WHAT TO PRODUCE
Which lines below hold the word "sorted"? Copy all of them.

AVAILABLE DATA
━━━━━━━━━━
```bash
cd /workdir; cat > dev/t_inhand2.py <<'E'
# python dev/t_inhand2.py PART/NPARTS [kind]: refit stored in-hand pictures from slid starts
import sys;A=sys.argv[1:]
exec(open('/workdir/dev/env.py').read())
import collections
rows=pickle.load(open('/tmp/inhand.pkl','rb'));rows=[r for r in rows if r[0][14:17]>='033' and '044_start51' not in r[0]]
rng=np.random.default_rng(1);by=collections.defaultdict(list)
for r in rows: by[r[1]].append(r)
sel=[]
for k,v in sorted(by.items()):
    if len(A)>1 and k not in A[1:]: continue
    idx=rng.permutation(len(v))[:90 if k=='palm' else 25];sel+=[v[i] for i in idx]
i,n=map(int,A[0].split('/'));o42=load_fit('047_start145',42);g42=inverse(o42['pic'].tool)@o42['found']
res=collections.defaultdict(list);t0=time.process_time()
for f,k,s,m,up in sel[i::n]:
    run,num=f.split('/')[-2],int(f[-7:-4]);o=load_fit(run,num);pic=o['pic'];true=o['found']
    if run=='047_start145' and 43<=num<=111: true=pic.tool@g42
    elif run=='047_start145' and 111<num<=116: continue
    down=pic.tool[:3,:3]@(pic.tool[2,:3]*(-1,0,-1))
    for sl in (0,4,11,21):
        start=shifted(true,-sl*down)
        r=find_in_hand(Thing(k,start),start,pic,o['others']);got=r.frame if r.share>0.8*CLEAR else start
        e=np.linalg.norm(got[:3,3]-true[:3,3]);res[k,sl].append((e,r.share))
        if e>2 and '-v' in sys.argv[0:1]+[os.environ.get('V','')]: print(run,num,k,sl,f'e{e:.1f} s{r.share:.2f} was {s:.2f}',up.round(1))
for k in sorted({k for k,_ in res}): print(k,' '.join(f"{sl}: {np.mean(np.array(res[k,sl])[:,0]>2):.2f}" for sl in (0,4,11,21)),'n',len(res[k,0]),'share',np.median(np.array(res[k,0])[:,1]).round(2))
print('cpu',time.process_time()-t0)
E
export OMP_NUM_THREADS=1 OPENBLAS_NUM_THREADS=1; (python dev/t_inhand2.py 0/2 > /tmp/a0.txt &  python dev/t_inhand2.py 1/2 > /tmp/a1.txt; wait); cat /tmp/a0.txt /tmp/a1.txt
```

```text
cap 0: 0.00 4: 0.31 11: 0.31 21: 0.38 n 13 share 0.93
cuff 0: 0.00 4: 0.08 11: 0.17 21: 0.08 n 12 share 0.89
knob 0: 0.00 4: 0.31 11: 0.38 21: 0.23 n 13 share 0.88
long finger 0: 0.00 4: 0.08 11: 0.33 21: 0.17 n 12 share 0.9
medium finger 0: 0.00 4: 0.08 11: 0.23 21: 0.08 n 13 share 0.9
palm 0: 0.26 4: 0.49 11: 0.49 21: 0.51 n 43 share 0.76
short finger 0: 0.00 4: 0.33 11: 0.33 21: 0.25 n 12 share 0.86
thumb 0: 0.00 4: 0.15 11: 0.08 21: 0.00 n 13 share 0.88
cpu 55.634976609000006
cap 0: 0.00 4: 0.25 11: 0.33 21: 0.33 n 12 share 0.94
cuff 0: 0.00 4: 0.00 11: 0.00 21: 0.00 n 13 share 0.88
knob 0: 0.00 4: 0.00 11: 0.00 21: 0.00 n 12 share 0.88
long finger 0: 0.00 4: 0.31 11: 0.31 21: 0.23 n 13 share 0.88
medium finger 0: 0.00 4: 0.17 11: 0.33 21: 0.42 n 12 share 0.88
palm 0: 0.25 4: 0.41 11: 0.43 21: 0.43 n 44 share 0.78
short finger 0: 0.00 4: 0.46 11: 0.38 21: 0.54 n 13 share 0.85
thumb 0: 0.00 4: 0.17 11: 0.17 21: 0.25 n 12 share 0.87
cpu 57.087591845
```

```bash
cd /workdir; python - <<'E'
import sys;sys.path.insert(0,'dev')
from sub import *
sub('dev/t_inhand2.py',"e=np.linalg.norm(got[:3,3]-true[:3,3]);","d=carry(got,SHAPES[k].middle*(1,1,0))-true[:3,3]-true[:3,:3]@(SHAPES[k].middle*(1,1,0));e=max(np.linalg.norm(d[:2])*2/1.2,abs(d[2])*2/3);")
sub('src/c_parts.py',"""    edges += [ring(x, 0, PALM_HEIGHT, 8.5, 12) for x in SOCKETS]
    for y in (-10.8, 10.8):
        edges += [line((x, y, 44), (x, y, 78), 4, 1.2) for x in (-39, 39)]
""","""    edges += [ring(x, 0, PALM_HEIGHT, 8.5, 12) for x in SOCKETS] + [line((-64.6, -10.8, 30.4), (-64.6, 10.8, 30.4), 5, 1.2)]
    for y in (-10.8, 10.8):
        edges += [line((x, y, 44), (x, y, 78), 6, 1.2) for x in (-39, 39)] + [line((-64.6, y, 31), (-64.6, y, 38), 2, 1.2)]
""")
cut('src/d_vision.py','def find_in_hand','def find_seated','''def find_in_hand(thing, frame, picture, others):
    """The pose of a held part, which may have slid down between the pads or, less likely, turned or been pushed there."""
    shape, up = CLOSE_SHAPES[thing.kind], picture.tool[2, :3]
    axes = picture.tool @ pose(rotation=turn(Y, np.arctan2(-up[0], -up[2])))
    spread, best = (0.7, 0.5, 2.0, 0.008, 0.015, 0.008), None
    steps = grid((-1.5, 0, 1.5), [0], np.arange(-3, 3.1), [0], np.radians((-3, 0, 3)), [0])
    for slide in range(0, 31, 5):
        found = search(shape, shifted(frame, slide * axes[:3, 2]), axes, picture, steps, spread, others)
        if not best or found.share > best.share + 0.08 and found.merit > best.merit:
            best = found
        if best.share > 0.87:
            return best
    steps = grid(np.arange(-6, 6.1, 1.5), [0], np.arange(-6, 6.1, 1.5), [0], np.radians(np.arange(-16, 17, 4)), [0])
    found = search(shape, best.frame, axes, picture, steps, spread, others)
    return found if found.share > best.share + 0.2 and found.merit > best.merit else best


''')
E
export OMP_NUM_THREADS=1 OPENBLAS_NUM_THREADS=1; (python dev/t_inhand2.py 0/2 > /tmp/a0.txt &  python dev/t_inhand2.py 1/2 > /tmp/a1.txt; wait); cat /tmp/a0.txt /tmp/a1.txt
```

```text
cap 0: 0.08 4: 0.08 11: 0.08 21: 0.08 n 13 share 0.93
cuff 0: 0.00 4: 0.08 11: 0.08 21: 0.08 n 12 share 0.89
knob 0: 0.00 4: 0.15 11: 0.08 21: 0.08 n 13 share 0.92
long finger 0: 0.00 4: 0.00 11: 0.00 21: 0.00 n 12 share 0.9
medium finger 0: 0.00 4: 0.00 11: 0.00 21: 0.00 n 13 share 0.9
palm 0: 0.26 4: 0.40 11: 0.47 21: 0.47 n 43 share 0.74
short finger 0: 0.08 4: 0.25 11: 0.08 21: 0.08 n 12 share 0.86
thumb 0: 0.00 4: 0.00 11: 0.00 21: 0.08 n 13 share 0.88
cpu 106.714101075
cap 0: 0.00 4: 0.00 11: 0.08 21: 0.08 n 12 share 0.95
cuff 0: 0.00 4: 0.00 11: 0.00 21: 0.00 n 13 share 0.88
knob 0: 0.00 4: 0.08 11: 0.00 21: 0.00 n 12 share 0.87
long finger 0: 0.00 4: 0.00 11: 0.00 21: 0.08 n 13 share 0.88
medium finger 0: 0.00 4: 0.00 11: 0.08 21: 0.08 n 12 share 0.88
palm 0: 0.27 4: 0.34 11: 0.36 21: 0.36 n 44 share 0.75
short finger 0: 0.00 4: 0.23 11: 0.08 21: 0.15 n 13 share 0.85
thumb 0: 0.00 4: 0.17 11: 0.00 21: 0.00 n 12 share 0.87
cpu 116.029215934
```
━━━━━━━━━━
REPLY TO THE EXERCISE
for k,v in sorted(by.items()):
for k in sorted({k for k,_ in res}): print(k,' '.join(f"{sl}: {np.mean(np.array(res[k,sl])[:,0]>2):.2f}" for sl in (0,4,11,21)),'n',len(res[k,0]),'share',np.median(np.array(res[k,0])[:,1]).round(2))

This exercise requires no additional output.